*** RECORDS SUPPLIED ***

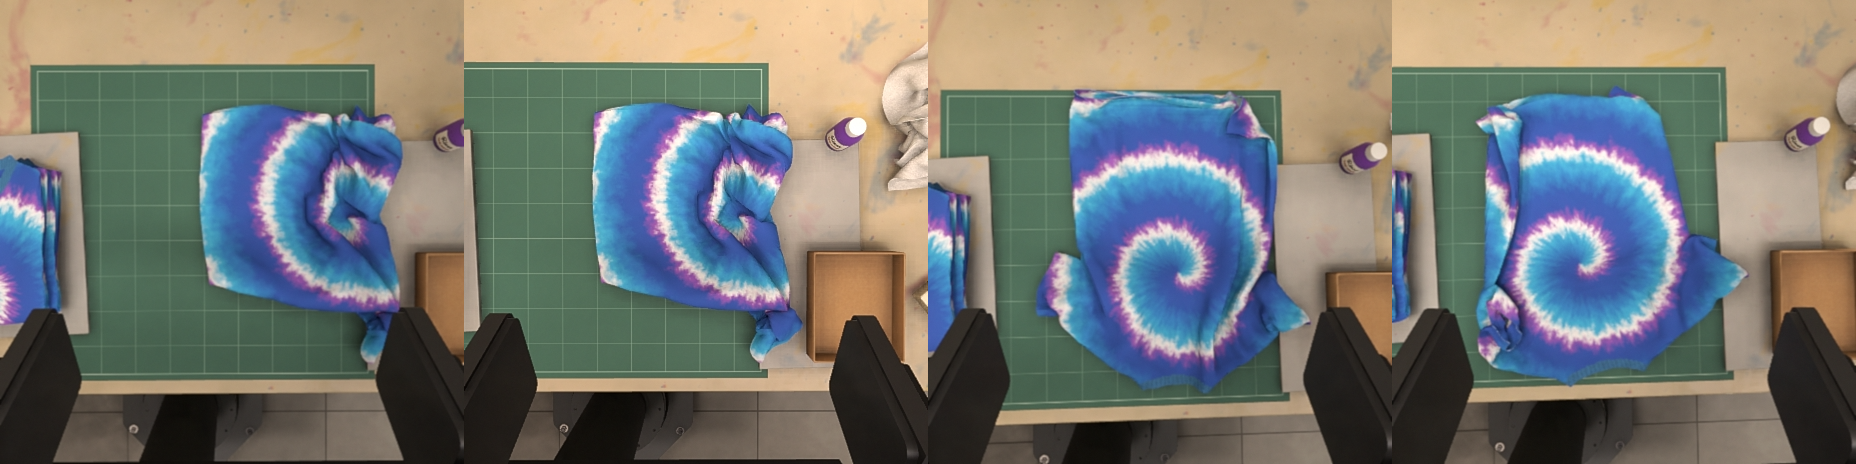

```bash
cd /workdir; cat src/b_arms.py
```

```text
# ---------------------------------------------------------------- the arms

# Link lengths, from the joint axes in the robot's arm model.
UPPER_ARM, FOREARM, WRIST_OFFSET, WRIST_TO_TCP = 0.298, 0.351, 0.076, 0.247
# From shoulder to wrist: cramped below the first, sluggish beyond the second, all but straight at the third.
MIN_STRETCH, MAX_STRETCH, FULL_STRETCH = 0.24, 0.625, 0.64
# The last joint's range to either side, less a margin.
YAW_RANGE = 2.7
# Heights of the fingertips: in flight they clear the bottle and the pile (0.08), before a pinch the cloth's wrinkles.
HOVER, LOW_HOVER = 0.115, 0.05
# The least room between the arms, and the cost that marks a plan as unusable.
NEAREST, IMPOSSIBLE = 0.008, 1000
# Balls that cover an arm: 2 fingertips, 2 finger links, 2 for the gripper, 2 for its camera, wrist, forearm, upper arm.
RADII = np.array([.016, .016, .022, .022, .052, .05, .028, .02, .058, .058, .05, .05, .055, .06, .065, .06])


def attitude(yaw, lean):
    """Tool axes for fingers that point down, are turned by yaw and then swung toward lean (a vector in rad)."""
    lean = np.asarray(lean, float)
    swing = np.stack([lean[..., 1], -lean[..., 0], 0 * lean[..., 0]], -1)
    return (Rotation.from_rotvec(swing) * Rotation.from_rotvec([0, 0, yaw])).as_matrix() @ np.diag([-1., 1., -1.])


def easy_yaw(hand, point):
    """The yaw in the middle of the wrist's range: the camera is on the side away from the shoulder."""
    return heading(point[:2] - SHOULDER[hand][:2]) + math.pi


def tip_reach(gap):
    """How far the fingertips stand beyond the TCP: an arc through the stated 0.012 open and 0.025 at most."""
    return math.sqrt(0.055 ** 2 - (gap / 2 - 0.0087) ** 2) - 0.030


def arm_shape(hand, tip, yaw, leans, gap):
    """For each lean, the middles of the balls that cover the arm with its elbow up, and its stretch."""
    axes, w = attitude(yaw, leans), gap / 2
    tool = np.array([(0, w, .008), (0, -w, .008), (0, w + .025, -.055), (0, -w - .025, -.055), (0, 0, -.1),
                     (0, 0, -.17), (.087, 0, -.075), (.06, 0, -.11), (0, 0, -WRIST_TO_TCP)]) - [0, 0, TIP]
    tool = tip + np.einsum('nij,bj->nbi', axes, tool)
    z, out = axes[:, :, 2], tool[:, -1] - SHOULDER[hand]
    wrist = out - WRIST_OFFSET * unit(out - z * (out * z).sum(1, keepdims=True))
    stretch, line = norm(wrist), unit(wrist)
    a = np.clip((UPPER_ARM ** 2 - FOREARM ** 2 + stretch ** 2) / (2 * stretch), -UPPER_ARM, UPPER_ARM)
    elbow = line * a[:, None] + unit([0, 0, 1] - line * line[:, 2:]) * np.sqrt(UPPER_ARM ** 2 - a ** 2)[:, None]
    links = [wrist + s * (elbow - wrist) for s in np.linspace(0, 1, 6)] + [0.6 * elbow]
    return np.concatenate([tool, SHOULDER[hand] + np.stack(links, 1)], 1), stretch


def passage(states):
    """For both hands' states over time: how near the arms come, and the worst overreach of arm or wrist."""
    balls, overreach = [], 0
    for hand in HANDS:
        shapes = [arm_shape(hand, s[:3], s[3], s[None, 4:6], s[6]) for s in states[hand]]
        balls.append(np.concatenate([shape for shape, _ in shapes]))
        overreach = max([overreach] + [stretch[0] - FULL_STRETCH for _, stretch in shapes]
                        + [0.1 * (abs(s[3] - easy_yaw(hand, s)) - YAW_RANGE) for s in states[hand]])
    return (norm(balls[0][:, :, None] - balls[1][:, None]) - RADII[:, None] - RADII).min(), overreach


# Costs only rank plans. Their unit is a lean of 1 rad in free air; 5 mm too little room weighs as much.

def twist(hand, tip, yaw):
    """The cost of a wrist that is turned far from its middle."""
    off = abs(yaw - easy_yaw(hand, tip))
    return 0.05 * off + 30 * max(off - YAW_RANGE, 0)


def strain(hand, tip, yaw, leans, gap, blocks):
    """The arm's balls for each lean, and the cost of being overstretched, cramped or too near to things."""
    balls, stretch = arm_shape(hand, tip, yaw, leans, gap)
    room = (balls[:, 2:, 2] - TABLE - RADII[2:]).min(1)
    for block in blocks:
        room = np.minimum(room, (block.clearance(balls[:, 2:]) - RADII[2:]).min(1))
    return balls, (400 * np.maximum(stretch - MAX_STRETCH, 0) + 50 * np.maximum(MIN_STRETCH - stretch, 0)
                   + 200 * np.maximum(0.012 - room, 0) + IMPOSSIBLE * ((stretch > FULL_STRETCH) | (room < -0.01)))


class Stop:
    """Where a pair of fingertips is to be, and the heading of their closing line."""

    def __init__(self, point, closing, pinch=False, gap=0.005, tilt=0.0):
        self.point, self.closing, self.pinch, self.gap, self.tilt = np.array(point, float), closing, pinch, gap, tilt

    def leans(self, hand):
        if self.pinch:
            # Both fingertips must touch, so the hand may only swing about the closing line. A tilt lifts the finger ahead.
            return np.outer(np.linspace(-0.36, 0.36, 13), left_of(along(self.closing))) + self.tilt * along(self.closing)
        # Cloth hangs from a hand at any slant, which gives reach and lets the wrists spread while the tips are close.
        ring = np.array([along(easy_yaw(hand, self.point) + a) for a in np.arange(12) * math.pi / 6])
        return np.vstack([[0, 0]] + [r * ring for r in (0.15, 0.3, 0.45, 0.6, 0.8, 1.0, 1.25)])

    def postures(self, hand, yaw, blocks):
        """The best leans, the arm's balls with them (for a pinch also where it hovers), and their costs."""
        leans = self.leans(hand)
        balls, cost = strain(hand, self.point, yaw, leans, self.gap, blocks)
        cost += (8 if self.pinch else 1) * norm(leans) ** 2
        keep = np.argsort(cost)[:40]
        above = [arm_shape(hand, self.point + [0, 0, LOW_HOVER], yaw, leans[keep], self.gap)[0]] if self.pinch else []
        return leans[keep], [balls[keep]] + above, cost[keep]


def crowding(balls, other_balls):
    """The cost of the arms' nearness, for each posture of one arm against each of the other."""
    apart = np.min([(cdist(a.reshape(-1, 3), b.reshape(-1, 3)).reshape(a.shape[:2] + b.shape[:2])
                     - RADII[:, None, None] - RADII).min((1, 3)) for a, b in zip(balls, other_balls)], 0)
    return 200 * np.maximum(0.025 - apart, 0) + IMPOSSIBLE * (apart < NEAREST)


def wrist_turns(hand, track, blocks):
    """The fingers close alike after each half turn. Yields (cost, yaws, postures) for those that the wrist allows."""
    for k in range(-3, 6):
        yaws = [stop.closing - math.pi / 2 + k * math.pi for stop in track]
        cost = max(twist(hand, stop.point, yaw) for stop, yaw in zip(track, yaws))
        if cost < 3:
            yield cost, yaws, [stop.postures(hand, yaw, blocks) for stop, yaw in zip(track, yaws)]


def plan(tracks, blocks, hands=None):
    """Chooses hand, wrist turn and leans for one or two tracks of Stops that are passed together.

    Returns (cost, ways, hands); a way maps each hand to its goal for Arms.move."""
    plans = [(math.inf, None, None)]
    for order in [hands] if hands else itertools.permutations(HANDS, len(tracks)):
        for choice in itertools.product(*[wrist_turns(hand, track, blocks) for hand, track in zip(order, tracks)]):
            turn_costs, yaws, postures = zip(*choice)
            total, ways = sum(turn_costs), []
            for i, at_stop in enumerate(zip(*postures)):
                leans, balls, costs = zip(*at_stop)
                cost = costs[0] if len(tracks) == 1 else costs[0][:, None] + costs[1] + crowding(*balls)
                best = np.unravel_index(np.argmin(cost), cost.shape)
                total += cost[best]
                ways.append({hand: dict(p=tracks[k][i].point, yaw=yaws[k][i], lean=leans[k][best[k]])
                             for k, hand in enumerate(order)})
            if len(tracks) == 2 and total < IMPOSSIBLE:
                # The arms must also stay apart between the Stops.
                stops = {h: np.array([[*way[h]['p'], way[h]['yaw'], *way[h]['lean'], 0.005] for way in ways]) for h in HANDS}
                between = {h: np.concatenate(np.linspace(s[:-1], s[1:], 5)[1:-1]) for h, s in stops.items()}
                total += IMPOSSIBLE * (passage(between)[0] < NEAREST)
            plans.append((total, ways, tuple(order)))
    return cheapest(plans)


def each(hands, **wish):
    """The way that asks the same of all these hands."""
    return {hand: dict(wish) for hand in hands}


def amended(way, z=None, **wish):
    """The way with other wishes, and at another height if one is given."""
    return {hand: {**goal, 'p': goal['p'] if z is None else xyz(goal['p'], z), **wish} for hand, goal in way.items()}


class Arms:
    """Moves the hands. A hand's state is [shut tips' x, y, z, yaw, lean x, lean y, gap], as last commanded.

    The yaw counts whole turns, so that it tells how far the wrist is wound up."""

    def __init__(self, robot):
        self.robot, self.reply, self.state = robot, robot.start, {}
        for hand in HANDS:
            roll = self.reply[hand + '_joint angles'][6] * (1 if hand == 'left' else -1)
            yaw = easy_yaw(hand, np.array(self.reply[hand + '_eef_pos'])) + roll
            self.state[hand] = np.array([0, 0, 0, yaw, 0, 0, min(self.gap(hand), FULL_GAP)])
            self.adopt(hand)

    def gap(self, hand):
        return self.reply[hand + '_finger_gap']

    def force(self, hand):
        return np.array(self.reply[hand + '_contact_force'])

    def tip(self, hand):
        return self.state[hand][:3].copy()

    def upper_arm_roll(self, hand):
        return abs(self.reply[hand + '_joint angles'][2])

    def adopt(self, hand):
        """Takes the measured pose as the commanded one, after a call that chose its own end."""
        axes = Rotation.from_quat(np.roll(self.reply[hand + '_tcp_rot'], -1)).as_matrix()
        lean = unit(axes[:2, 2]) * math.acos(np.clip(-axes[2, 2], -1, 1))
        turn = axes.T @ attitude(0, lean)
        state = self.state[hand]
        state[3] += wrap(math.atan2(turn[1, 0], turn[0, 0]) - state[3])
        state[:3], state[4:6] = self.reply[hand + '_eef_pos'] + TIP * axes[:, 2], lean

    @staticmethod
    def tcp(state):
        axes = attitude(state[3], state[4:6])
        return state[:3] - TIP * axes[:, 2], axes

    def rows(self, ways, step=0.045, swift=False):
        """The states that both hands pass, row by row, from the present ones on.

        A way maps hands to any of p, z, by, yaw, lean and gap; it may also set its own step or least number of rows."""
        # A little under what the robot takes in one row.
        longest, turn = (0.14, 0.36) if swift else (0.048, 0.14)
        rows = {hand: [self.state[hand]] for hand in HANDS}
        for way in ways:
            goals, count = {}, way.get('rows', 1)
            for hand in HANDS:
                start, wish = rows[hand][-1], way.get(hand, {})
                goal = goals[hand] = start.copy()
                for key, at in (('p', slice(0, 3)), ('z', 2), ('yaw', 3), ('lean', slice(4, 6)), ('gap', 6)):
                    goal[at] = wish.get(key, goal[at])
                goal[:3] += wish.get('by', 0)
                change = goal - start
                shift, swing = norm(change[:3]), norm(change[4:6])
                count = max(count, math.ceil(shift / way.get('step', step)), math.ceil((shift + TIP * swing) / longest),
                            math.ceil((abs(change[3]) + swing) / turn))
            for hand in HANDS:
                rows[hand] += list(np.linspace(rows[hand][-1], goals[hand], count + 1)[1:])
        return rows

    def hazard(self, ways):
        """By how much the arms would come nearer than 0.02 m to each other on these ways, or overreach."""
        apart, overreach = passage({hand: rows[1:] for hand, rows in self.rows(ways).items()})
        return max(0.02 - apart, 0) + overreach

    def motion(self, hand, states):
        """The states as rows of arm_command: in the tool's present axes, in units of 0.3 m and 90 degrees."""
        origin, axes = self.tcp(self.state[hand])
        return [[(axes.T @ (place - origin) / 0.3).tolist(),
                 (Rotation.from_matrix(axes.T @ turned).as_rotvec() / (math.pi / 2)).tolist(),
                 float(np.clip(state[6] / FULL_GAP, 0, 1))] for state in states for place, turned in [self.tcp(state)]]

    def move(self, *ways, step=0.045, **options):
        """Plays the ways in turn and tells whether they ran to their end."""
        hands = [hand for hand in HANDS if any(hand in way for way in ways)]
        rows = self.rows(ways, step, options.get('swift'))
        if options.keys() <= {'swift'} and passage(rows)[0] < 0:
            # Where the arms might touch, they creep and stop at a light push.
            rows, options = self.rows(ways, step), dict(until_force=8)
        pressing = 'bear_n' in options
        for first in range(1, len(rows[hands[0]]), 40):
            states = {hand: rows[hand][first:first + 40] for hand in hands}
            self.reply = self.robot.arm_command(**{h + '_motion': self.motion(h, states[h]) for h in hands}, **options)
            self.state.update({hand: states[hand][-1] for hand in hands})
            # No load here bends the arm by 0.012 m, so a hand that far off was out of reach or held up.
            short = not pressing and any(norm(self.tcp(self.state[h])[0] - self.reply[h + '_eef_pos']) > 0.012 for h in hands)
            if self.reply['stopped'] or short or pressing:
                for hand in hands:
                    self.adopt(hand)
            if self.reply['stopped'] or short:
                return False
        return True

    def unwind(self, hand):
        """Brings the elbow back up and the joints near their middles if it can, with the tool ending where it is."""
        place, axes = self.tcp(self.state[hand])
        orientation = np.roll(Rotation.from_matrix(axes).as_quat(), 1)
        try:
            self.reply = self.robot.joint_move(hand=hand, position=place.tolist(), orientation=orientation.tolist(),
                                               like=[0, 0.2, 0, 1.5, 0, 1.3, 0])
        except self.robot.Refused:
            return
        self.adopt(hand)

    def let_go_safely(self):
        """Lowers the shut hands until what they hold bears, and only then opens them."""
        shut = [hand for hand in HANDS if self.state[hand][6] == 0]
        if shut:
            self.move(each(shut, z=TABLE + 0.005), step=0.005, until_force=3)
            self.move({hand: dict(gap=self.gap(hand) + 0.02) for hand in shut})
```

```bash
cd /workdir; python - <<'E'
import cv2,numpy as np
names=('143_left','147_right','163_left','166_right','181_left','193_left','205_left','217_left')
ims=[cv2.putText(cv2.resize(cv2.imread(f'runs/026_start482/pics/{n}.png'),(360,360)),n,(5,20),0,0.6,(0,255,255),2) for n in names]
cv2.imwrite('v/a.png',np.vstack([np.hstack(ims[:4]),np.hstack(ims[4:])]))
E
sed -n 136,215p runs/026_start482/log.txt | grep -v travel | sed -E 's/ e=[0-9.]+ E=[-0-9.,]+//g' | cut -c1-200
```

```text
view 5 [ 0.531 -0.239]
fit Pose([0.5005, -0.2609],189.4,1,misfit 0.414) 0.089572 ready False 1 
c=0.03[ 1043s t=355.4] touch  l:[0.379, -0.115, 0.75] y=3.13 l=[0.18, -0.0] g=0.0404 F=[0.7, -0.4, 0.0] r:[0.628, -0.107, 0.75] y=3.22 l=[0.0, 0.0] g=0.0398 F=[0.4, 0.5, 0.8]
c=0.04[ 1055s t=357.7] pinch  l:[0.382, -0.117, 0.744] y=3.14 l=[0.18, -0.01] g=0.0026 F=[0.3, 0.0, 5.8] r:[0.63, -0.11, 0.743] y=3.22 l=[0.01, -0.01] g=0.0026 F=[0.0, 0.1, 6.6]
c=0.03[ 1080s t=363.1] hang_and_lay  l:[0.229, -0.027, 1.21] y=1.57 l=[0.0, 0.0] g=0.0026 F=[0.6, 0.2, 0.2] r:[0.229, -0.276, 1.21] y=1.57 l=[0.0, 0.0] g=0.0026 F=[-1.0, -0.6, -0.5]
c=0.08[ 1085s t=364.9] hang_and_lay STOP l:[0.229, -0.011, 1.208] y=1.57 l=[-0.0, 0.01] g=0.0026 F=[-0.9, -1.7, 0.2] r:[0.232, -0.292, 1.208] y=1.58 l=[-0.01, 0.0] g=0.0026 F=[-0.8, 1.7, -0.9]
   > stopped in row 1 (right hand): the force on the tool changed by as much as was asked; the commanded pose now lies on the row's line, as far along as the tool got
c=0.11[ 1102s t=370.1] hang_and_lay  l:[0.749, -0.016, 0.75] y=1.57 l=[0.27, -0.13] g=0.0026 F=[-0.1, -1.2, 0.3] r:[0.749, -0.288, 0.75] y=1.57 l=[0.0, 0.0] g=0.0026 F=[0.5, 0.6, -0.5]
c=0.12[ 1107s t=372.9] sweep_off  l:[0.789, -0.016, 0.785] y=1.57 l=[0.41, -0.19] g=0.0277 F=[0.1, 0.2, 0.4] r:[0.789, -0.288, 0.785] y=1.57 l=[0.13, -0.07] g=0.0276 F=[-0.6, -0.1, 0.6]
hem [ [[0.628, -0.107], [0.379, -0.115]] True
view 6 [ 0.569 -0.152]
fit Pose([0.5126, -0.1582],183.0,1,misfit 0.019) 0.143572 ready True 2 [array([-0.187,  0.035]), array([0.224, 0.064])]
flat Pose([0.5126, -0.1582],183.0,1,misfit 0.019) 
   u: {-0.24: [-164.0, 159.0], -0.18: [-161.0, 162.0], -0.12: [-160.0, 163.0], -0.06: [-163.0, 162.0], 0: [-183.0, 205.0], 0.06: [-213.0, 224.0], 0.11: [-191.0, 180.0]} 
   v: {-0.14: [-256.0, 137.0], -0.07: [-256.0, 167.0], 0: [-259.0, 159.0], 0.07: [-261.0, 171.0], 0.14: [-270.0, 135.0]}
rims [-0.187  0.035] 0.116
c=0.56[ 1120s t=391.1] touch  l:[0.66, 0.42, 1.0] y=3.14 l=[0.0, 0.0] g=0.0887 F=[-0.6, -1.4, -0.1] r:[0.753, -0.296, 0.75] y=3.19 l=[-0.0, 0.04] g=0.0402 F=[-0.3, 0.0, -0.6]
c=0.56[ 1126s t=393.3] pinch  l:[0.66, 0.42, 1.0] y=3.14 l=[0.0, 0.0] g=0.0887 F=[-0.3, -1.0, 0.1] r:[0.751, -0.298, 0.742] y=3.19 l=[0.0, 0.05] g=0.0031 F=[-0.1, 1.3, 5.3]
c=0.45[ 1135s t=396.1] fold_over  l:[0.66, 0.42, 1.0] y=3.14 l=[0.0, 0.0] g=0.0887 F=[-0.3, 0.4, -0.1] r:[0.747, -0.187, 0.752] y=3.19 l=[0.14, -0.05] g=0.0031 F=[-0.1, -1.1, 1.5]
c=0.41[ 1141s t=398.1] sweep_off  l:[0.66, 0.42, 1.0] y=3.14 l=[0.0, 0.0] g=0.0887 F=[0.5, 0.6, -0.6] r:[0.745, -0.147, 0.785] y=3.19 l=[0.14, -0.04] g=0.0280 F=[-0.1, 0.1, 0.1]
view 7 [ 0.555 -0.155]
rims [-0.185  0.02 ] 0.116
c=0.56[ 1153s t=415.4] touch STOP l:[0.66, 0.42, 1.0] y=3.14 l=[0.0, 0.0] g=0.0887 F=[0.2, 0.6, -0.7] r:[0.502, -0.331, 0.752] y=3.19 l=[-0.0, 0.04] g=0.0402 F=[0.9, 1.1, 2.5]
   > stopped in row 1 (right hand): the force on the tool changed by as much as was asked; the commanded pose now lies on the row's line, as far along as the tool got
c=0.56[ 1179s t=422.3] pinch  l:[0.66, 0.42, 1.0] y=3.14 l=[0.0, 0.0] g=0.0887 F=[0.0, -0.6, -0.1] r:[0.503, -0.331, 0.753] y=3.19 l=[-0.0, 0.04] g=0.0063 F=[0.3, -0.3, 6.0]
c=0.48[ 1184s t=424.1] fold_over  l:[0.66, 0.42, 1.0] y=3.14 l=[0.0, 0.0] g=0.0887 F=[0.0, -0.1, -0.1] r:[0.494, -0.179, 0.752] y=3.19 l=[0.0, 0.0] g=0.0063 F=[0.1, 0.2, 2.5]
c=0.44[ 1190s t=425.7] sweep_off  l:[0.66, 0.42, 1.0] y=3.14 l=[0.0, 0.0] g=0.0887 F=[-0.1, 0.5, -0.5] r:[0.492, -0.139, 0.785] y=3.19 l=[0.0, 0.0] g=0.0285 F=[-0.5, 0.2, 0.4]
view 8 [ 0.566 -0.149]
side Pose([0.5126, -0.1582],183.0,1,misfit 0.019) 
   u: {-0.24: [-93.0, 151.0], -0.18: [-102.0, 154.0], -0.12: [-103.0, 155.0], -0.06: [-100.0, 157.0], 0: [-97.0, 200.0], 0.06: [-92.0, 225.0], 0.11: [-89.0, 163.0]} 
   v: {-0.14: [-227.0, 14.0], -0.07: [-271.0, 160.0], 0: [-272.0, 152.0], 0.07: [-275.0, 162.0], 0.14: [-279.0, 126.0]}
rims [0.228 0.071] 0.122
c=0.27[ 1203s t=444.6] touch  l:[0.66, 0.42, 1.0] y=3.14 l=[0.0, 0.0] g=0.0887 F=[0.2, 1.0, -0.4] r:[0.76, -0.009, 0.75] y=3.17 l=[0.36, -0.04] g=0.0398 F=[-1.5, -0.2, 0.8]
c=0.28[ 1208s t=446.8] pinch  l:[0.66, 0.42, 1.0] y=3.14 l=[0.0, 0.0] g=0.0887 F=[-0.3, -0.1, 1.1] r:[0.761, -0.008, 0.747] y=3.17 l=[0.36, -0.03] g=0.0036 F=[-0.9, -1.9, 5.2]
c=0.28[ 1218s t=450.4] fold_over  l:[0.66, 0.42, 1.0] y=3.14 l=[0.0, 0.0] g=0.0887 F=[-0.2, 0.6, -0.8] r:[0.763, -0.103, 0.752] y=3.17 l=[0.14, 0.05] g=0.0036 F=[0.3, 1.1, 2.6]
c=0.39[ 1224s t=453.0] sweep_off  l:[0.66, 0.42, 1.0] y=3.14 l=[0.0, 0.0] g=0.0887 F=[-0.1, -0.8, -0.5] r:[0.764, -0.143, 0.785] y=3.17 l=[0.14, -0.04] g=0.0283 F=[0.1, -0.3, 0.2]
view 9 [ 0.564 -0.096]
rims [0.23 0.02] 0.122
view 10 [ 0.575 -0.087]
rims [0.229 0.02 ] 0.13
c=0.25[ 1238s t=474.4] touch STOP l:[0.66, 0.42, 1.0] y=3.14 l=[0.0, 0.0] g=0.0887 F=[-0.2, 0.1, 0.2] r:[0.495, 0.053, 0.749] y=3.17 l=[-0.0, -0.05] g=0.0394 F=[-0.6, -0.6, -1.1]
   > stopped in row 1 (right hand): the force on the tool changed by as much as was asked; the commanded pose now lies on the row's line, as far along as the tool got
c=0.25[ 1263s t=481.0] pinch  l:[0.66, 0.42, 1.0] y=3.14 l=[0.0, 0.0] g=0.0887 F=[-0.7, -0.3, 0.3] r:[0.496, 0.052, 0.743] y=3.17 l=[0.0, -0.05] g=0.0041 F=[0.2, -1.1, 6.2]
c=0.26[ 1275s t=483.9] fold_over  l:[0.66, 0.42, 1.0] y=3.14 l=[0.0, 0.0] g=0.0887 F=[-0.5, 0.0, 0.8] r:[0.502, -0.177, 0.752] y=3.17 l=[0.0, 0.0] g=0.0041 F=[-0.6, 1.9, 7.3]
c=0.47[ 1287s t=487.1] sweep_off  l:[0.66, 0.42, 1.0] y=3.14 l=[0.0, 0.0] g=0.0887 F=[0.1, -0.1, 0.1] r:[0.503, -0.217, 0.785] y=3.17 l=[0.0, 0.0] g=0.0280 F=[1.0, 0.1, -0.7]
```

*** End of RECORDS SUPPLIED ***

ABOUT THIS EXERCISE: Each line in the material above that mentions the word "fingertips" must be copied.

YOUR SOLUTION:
# Heights of the fingertips: in flight they clear the bottle and the pile (0.08), before a pinch the cloth's wrinkles.
# Balls that cover an arm: 2 fingertips, 2 finger links, 2 for the gripper, 2 for its camera, wrist, forearm, upper arm.
    """How far the fingertips stand beyond the TCP: an arc through the stated 0.012 open and 0.025 at most."""
    """Where a pair of fingertips is to be, and the heading of their closing line."""
            # Both fingertips must touch, so the hand may only swing about the closing line. A tilt lifts the finger ahead.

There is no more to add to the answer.